我看了,便不再逗他,轉入正題:「今晚在宴會之上,你可有發現什麼?」
「耶律先生右邊的那位書生,他雖然一身素衣,但氣度雍容,沉穩內斂,絕不簡單,相形之下,左邊的那位屠將軍就顯得心浮氣躁多了。」
「嗯,不過這十天他們應該有的忙了,我們也可以藉著這段時間好好對付趙恆。」
第二天,奉聖公主的霓裳雨衣坊開業,半數以上的京城百姓都來光臨,特別是那些官員的妻子們。
當人們進入霓裳雨衣坊的時候,首先看到的是身上穿著儒裝和雪紡紗的男女服務員那燦爛的笑臉,這樣溫和的笑容,讓人們如沐春風,精神大振。
當然,最受歡迎的就是我專門開闢的女性內衣、睡衣專櫃,許多女子、婦人都興高采烈地進去,面紅心跳地出來,生意好得不得了,讓我和展昭都嚇了一跳,衣服不多時就被銷售一空,還有許多人來預定,搞得幾百名裁縫都在晝夜加班加點。

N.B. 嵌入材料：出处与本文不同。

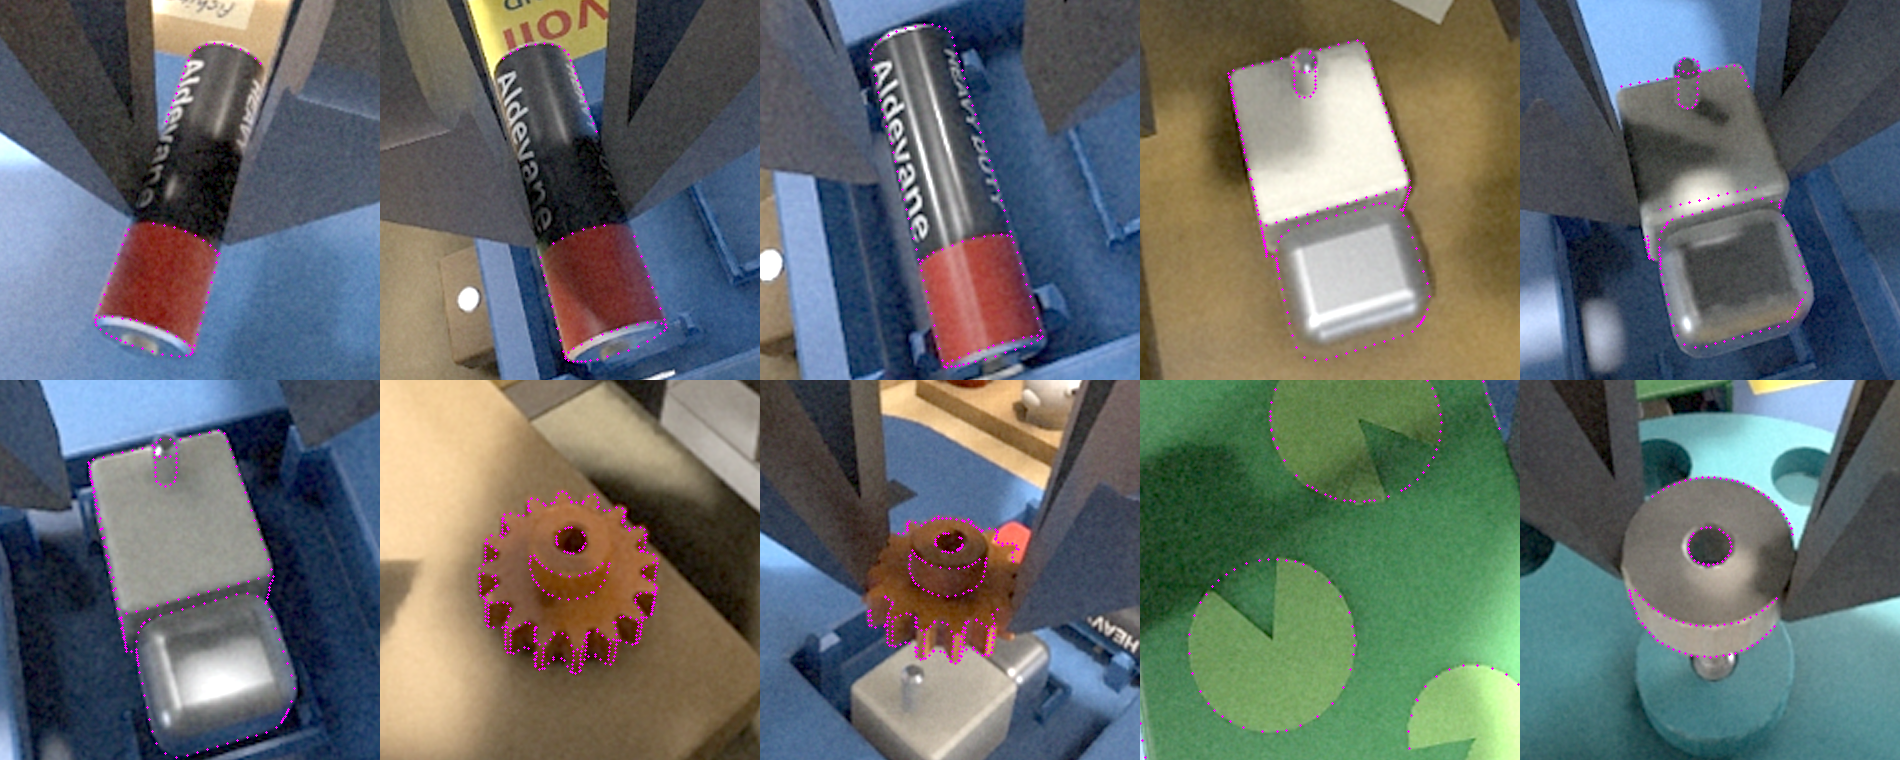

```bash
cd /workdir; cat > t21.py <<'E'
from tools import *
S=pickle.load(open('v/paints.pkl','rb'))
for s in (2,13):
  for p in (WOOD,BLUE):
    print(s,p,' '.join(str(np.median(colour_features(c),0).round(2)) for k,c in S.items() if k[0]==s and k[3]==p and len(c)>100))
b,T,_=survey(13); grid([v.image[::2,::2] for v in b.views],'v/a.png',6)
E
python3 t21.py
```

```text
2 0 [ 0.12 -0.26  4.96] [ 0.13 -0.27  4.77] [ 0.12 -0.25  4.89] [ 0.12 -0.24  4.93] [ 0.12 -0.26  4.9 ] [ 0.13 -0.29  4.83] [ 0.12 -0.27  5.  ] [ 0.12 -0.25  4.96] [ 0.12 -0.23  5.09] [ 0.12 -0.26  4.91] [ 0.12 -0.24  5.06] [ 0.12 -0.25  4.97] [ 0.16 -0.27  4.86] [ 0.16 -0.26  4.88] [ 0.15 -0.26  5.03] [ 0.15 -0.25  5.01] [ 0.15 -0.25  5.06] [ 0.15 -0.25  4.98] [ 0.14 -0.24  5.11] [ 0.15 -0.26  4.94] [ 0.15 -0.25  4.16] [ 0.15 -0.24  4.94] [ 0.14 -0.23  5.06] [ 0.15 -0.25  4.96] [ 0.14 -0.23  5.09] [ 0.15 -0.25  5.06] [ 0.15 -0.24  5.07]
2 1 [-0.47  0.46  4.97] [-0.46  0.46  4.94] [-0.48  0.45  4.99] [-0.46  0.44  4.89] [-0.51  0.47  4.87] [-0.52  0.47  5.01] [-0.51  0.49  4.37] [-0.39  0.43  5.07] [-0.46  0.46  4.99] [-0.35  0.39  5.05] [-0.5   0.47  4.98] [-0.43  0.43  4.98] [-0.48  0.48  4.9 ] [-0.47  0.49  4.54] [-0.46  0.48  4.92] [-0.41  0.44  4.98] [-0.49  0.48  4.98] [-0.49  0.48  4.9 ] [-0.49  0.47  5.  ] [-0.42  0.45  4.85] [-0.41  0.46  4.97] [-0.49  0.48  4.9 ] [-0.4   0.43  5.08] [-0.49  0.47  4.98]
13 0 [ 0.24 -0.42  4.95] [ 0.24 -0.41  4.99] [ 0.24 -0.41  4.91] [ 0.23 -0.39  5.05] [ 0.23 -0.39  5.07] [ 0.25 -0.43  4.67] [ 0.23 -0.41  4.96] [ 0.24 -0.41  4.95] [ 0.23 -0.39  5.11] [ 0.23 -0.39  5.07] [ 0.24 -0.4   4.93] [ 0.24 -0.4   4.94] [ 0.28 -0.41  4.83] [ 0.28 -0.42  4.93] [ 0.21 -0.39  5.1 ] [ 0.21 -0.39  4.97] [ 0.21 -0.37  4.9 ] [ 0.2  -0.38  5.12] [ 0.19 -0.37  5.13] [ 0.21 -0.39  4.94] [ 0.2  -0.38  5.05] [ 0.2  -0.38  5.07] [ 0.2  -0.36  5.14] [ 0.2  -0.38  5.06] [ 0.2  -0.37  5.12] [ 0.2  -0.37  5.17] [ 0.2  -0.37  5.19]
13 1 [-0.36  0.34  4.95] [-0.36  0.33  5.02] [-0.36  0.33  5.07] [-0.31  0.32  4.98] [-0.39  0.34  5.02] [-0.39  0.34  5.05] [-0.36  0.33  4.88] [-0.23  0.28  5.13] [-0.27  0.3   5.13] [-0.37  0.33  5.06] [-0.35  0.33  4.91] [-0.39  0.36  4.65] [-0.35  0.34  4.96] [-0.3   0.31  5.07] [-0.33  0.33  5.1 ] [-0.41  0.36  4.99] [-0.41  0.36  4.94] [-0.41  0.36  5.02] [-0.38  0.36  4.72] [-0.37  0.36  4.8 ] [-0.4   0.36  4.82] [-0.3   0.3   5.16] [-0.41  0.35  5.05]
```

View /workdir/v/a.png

「若水,趙恆那傢伙的情況怎麼樣?」我愜意地喝著茶問道。
「勝凝坊的顧客已被我們搶走了七八成,其他產業也是戰績輝煌,這十天來襄陽王府門下產業幾乎是門可羅雀。」
「嗯,再這麼下去襄陽王府必垮,照理說,他應該要有所行動了。
襄陽王府
趙恆坐在月光下,神態有些疲憊:「紀總管,最近王府的收入怎麼這麼少?」
「回世子,奉聖公主新開了家霓裳雨衣坊,搶走我們七八成的生意,特別是那十二款帶著香味的衣飾,深受人們喜愛,其他產業也都受到了奉聖公主的打壓,生意少了很多。」
「嗯,她以為這樣就能擊敗我?你未免也太小看我了,紀總管,替我約奉聖公主明日午時在天香樓見面,順便……」
「世子果然妙計,屬下明白。」
趙恆閉上眼,微微一笑,眼前閃過輕衣的明眸皓齒,心中不由得一蕩,一開始的時候,自己被她所抓,恨她入骨,但是當接觸以後,卻為那善良而聰慧的女子心折,撫摸著當初她為自己吸蛇毒的傷口,趙凝,終有一天,我要得到你!
「公主,襄陽王府紀總管求見。」
「請他進來。」
「是。」
「紀高見過公主。」
「紀先生請起。」我仔細端詳著這個人,他一身儒裝,雖然有些上了年紀,但依稀可見那不俗的氣質,這就是歷史上那個襄陽王極為倚重的謀臣,毒書生紀高?
「謝公主千歲。」
「紀先生光臨,不知有何指教。」
「小人是奉我家世子之命送上拜貼,請公主明日午時在天香樓相見。」
「若水,收下拜貼。」
「是,公主。」
「慢著,世子交待過,此拜貼一定要小人親自交到公主手中。」
「先生請放心,若水是本宮的近身侍婢。」言下之意,把拜貼交給她你就可以滾蛋了。
「小人也只是奉命行事,請公主恕罪,除非……除非公主不敢接這拜貼!」
「呵呵,你說對了,毒書生紀高的東西,本宮還真不敢接。」我淡淡一笑,一點也不生氣。
「想不到名滿天下的奉聖公主居然如此膽小,也罷,我就將拜貼放在這裡。」說著,就走上前,彎腰將拜貼放在我面前的桌上,隨即抬起頭對我一笑,就依禮告辭了。
我一怔:「神經病,沒事幹嘛對我笑啊。」
「呵呵,公主貌美如花,說不定啊,他是被公主你的美貌給迷住了呢?」
「臭丫頭,敢開我的玩笑,看我怎麼收拾你。」說著,就跑上前去抓若水的癢,若水笑著逃開了,我們倆鬧成一團。
「公主,那明天你到底去不去啊?」好一會兒,我倆都玩到累得趴在地上了,若水問道。